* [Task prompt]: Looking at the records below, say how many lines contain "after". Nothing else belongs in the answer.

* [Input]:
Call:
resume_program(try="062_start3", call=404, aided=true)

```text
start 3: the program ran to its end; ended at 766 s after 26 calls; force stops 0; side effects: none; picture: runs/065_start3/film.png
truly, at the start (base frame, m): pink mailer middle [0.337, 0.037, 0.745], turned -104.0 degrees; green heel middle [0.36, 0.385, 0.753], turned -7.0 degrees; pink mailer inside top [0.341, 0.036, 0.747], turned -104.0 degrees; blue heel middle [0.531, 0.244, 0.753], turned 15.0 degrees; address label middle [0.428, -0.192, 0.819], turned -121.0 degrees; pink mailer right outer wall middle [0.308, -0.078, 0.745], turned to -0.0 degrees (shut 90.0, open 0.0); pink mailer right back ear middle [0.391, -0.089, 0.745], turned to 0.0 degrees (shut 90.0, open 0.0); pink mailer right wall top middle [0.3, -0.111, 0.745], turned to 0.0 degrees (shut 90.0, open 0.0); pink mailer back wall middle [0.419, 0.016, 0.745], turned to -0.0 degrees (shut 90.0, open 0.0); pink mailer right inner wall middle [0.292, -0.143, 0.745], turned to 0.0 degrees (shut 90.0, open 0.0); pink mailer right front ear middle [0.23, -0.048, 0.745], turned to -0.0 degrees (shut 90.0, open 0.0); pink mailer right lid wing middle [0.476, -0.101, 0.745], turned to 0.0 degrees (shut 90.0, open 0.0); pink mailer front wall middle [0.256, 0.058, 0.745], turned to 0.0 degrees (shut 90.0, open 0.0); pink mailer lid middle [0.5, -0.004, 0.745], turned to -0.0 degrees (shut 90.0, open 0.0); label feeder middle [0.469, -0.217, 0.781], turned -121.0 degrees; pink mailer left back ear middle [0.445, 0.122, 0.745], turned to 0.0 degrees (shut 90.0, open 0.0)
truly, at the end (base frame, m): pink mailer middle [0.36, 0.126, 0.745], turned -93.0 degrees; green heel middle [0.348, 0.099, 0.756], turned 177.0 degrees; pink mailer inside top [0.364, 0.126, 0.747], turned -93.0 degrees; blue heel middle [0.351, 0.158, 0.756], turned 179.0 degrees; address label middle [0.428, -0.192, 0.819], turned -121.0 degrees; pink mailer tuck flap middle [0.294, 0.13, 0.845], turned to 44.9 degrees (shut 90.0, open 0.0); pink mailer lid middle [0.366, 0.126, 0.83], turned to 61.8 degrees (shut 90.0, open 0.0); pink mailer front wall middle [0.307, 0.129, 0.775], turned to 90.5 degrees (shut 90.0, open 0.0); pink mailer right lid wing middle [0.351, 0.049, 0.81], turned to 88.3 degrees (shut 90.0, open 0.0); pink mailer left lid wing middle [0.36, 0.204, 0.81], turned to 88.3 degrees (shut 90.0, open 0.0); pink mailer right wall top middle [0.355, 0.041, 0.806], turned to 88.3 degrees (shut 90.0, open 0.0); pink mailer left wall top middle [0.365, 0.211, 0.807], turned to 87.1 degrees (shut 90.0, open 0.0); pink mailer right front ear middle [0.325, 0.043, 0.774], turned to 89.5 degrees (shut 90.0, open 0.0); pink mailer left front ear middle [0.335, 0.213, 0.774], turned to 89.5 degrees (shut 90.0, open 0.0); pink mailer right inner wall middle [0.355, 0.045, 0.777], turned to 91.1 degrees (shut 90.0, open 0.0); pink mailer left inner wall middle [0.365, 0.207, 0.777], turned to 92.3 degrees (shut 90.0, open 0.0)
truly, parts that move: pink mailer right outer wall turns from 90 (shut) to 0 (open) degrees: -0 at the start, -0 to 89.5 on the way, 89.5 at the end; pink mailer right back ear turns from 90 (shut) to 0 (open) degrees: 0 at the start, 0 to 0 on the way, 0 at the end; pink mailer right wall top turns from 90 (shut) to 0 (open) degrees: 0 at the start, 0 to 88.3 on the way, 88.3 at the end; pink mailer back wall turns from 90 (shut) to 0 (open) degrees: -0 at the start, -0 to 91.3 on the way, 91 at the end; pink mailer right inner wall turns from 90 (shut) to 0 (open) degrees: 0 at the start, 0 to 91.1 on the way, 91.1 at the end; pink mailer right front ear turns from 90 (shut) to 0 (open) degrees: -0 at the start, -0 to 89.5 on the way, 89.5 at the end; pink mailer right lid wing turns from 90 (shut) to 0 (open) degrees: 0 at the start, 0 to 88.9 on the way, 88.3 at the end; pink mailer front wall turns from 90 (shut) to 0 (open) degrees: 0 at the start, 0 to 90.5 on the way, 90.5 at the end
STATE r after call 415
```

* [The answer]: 2